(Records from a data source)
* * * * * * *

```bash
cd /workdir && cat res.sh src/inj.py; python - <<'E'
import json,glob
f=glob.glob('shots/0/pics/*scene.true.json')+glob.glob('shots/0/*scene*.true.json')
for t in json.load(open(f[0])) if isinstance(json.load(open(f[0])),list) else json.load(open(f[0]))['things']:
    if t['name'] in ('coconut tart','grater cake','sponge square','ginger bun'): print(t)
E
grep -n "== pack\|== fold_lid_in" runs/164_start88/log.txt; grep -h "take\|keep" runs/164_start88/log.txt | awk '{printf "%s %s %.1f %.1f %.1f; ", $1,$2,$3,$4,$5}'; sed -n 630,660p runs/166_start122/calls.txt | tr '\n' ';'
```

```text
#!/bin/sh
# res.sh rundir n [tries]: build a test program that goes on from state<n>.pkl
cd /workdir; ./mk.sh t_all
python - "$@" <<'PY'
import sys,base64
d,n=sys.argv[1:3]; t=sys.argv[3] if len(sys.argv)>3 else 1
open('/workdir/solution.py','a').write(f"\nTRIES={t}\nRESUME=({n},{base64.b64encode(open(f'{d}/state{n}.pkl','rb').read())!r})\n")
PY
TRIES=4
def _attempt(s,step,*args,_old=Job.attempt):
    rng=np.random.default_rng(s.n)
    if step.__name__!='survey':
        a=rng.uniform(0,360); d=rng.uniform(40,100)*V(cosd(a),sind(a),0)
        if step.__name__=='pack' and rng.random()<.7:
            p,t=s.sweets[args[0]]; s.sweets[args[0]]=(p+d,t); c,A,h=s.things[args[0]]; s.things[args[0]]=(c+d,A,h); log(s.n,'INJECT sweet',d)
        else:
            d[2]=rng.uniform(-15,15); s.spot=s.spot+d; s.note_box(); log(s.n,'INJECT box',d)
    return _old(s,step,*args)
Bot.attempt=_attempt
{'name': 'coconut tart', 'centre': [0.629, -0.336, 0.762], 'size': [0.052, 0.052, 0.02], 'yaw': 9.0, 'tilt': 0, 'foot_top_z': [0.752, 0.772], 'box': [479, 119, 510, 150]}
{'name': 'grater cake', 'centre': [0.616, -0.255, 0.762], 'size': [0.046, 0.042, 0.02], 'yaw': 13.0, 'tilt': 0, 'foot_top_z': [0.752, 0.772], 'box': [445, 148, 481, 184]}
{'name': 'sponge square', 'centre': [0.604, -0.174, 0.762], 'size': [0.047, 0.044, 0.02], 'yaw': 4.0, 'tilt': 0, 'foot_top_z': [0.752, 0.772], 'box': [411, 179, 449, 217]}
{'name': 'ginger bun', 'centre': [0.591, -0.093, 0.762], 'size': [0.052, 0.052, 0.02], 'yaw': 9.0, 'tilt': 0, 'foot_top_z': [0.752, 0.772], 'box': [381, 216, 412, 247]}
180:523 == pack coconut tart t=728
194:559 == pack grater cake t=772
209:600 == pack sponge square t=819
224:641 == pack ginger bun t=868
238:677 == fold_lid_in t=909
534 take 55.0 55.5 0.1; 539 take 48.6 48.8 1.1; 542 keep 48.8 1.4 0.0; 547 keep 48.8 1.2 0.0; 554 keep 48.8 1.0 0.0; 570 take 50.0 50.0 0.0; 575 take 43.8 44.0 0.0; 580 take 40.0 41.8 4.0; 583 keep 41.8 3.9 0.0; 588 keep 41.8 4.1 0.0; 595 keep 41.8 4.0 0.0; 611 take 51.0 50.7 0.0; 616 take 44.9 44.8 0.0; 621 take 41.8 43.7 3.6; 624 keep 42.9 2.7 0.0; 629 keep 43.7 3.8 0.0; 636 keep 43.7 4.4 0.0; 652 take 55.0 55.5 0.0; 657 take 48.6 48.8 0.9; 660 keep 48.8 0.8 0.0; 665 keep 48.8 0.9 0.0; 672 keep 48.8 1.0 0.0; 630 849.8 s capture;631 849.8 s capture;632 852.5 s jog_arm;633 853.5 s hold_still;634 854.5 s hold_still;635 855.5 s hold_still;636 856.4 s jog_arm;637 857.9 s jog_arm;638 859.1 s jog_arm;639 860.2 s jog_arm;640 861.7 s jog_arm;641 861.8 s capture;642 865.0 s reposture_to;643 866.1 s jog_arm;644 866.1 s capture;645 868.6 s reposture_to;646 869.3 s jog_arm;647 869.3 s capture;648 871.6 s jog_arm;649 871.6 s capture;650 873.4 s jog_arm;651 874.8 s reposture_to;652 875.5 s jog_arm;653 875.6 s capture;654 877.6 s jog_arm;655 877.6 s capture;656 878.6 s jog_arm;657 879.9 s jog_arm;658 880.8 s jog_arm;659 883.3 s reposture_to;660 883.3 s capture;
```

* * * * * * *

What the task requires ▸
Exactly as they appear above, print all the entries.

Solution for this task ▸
```bash
cd /workdir && cat res.sh src/inj.py; python - <<'E'
import json,glob
f=glob.glob('shots/0/pics/*scene.true.json')+glob.glob('shots/0/*scene*.true.json')
for t in json.load(open(f[0])) if isinstance(json.load(open(f[0])),list) else json.load(open(f[0]))['things']:
    if t['name'] in ('coconut tart','grater cake','sponge square','ginger bun'): print(t)
E
grep -n "== pack\|== fold_lid_in" runs/164_start88/log.txt; grep -h "take\|keep" runs/164_start88/log.txt | awk '{printf "%s %s %.1f %.1f %.1f; ", $1,$2,$3,$4,$5}'; sed -n 630,660p runs/166_start122/calls.txt | tr '\n' ';'
```

```text
#!/bin/sh
# res.sh rundir n [tries]: build a test program that goes on from state<n>.pkl
cd /workdir; ./mk.sh t_all
python - "$@" <<'PY'
import sys,base64
d,n=sys.argv[1:3]; t=sys.argv[3] if len(sys.argv)>3 else 1
open('/workdir/solution.py','a').write(f"\nTRIES={t}\nRESUME=({n},{base64.b64encode(open(f'{d}/state{n}.pkl','rb').read())!r})\n")
PY
TRIES=4
def _attempt(s,step,*args,_old=Job.attempt):
    rng=np.random.default_rng(s.n)
    if step.__name__!='survey':
        a=rng.uniform(0,360); d=rng.uniform(40,100)*V(cosd(a),sind(a),0)
        if step.__name__=='pack' and rng.random()<.7:
            p,t=s.sweets[args[0]]; s.sweets[args[0]]=(p+d,t); c,A,h=s.things[args[0]]; s.things[args[0]]=(c+d,A,h); log(s.n,'INJECT sweet',d)
        else:
            d[2]=rng.uniform(-15,15); s.spot=s.spot+d; s.note_box(); log(s.n,'INJECT box',d)
    return _old(s,step,*args)
Bot.attempt=_attempt
{'name': 'coconut tart', 'centre': [0.629, -0.336, 0.762], 'size': [0.052, 0.052, 0.02], 'yaw': 9.0, 'tilt': 0, 'foot_top_z': [0.752, 0.772], 'box': [479, 119, 510, 150]}
{'name': 'grater cake', 'centre': [0.616, -0.255, 0.762], 'size': [0.046, 0.042, 0.02], 'yaw': 13.0, 'tilt': 0, 'foot_top_z': [0.752, 0.772], 'box': [445, 148, 481, 184]}
{'name': 'sponge square', 'centre': [0.604, -0.174, 0.762], 'size': [0.047, 0.044, 0.02], 'yaw': 4.0, 'tilt': 0, 'foot_top_z': [0.752, 0.772], 'box': [411, 179, 449, 217]}
{'name': 'ginger bun', 'centre': [0.591, -0.093, 0.762], 'size': [0.052, 0.052, 0.02], 'yaw': 9.0, 'tilt': 0, 'foot_top_z': [0.752, 0.772], 'box': [381, 216, 412, 247]}
180:523 == pack coconut tart t=728
194:559 == pack grater cake t=772
209:600 == pack sponge square t=819
224:641 == pack ginger bun t=868
238:677 == fold_lid_in t=909
534 take 55.0 55.5 0.1; 539 take 48.6 48.8 1.1; 542 keep 48.8 1.4 0.0; 547 keep 48.8 1.2 0.0; 554 keep 48.8 1.0 0.0; 570 take 50.0 50.0 0.0; 575 take 43.8 44.0 0.0; 580 take 40.0 41.8 4.0; 583 keep 41.8 3.9 0.0; 588 keep 41.8 4.1 0.0; 595 keep 41.8 4.0 0.0; 611 take 51.0 50.7 0.0; 616 take 44.9 44.8 0.0; 621 take 41.8 43.7 3.6; 624 keep 42.9 2.7 0.0; 629 keep 43.7 3.8 0.0; 636 keep 43.7 4.4 0.0; 652 take 55.0 55.5 0.0; 657 take 48.6 48.8 0.9; 660 keep 48.8 0.8 0.0; 665 keep 48.8 0.9 0.0; 672 keep 48.8 1.0 0.0; 630 849.8 s capture;631 849.8 s capture;632 852.5 s jog_arm;633 853.5 s hold_still;634 854.5 s hold_still;635 855.5 s hold_still;636 856.4 s jog_arm;637 857.9 s jog_arm;638 859.1 s jog_arm;639 860.2 s jog_arm;640 861.7 s jog_arm;641 861.8 s capture;642 865.0 s reposture_to;643 866.1 s jog_arm;644 866.1 s capture;645 868.6 s reposture_to;646 869.3 s jog_arm;647 869.3 s capture;648 871.6 s jog_arm;649 871.6 s capture;650 873.4 s jog_arm;651 874.8 s reposture_to;652 875.5 s jog_arm;653 875.6 s capture;654 877.6 s jog_arm;655 877.6 s capture;656 878.6 s jog_arm;657 879.9 s jog_arm;658 880.8 s jog_arm;659 883.3 s reposture_to;660 883.3 s capture;
```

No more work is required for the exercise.